I can’t begin to imagine what the audience thought of this early expressionistic Eugene O’Neill play when it was first staged on Broadway 93 years ago. It probably wouldn’t make it to Broadway or the West End today (unless it had a Hollywood star, obviously). It’s only been done here in English once in my 35 years of London theatregoing, in 2012 at Southwark Playhouse – a terrific production. So here we are just three years later in the much bigger Old Vic.

It starts in the testosterone fuelled engine house of a transatlantic liner with Yank, the central character, ruling the roost as they drink heavily. A rich girl who we first see on deck turns up in the engine house as if visiting a zoo. This has a profound impact on Yank and when he’s back in New York he’s railing against the upper class and gets arrested. Prison confirms his beliefs and he joins a union upon release, but is thrown out on suspicion of being a spy, ending up in a zoo where he talks to and releases an ape, who kills him.

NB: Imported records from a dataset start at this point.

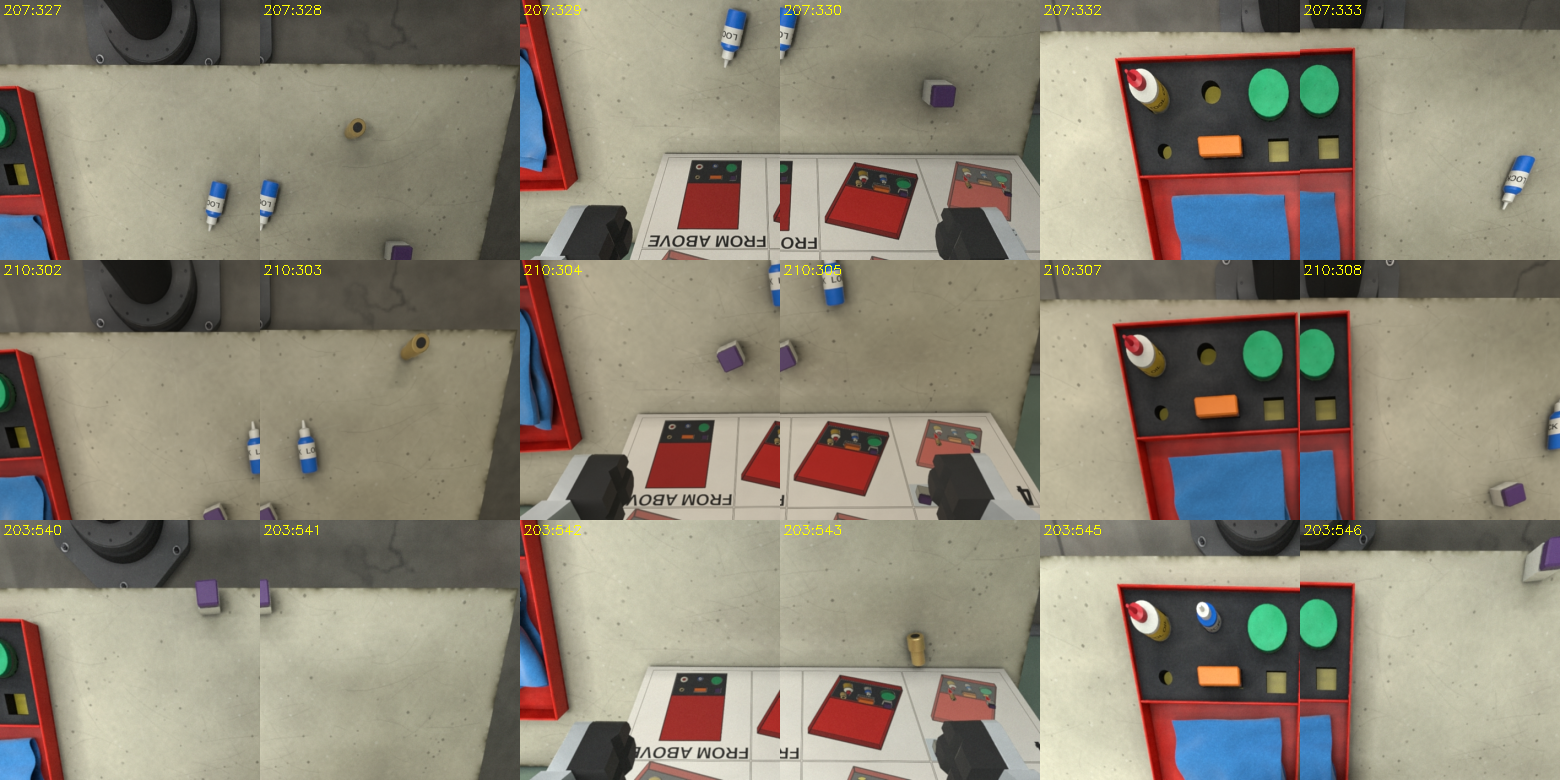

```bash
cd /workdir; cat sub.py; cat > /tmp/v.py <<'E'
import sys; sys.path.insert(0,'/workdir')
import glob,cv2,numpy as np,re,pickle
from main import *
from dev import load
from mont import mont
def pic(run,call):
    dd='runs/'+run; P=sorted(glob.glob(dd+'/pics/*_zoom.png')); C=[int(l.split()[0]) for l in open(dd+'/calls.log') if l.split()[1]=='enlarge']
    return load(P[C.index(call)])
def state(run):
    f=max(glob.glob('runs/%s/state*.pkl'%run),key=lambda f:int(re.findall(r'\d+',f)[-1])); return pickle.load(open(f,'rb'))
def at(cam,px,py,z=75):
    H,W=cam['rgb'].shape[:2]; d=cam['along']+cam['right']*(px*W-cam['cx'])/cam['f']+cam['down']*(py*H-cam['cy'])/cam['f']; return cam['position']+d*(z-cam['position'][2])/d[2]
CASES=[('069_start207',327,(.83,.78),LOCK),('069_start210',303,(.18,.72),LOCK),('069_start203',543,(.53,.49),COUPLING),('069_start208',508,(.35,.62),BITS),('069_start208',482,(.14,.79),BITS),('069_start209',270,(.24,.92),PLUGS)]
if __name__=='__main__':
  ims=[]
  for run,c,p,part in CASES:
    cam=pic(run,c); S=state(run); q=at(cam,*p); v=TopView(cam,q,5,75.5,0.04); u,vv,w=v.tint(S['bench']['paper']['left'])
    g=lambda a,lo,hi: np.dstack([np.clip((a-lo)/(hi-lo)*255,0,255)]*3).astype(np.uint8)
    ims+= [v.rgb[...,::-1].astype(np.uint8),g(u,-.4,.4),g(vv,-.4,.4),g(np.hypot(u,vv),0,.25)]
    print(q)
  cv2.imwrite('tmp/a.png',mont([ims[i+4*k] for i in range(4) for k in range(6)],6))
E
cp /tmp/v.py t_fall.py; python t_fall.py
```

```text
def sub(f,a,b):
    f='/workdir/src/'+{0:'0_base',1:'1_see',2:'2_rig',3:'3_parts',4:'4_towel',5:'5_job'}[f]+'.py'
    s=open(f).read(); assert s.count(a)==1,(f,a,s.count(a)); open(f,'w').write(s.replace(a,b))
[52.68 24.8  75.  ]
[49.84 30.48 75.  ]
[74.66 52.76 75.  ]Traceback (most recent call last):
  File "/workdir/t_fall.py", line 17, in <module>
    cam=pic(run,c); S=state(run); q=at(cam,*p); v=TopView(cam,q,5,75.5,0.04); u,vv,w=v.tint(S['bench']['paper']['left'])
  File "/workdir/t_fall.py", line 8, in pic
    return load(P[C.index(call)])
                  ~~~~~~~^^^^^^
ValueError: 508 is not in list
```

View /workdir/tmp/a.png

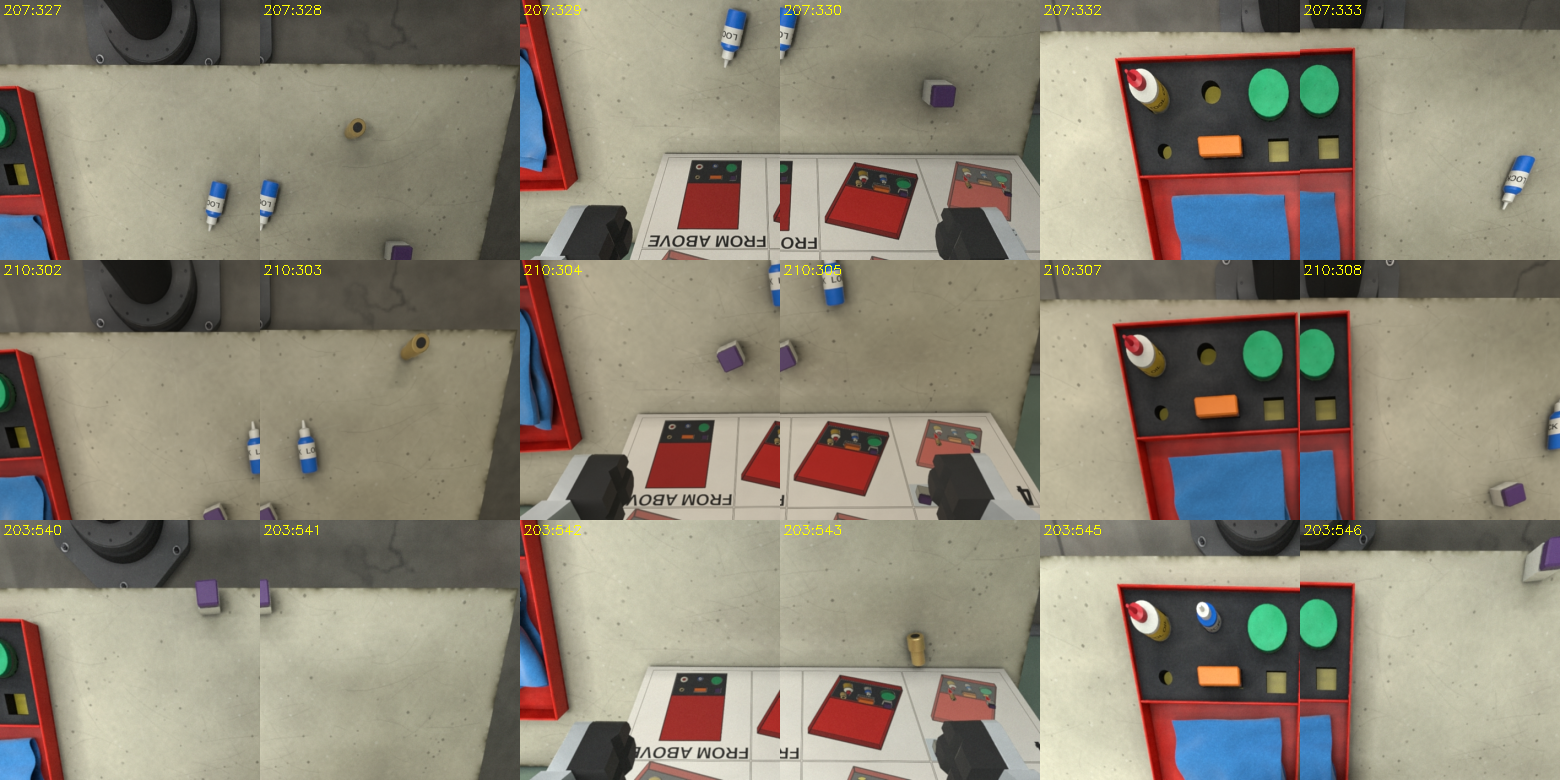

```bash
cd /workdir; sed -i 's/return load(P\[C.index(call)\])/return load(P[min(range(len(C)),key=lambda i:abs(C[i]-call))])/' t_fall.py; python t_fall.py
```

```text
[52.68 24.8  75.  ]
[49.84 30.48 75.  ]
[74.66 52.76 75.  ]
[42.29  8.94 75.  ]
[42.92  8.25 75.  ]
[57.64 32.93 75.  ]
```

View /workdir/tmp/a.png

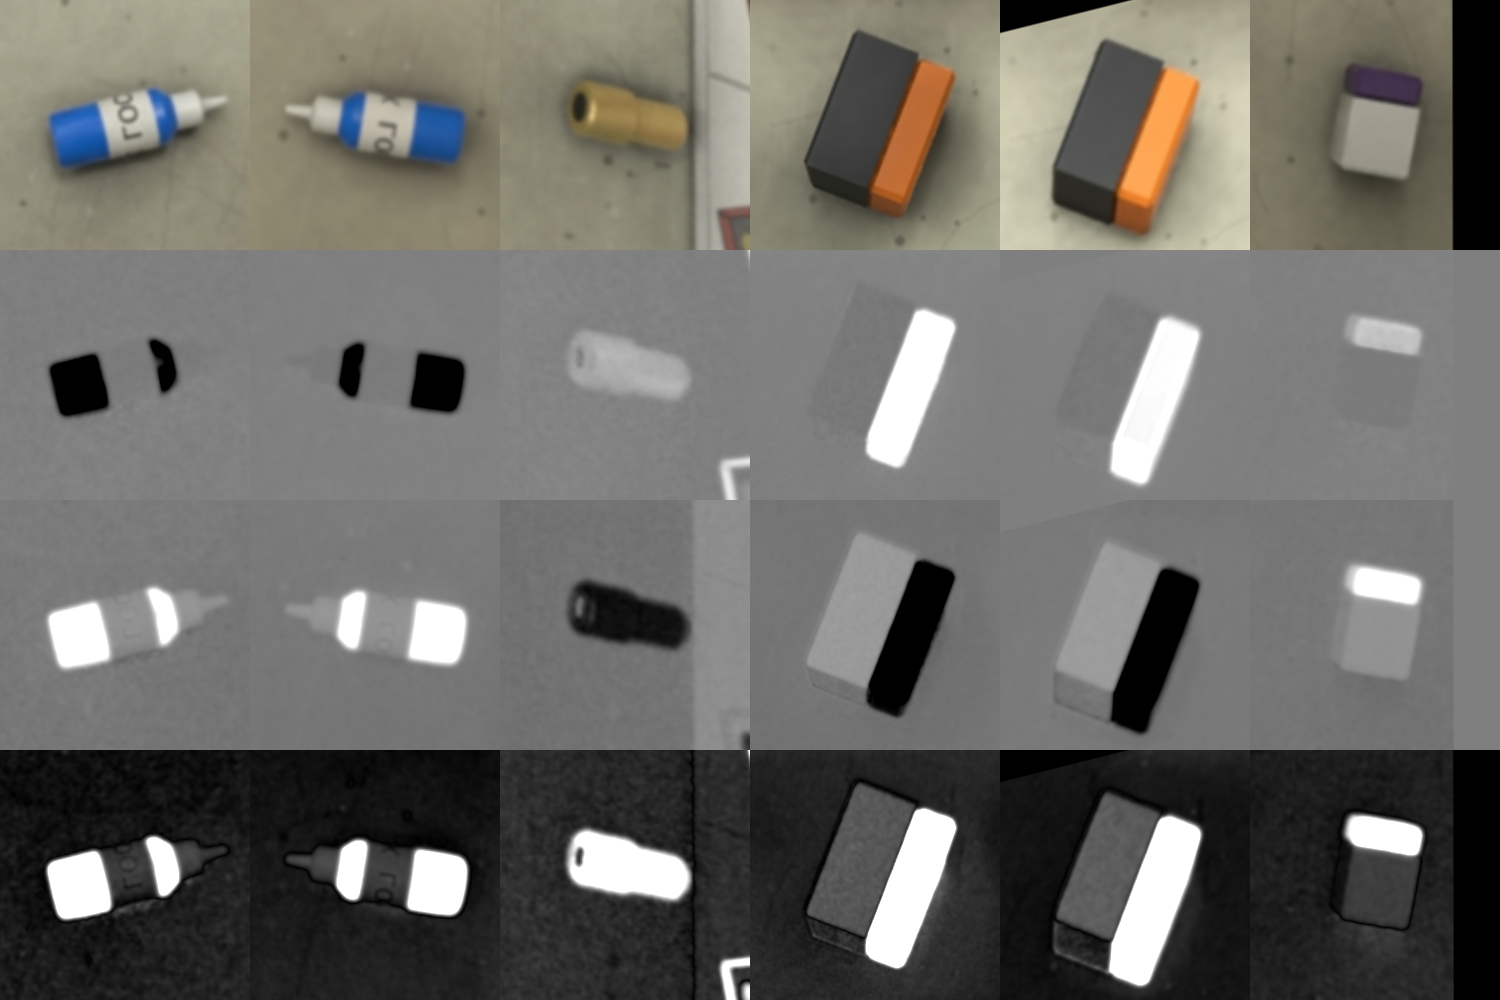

It’s not a great play, but it is fascinating (as is O’Neill’s previous expressionistic piece, Emperor Jones) and way ahead of its time. A review at the time apparently said ‘before The Hairy Ape we had plays, now we have drama’. Left-wing drama on Broadway almost 100 years ago! I can’t think of a better director than Richard Jones and his use here of stylised movement (choreographer Aletta Collins!) is particularly effective. Stewart Laing’s striking design creates a claustrophobic atmosphere in the below deck scenes, with stunning and occasionally blinding lighting by Mimi Jordan Sherin.

Bertie Carvel seems taller and bigger and larger than life, with huge presence as Yank. He’s surrounded by a fine cast of twelve actors and two actresses, but its really Yank’s play and Carvel gives a towering performance.

It doesn’t have the intensity and intimacy of the Southwark Playhouse production, but its good to see it on a major stage, if a little too soon after the last outing.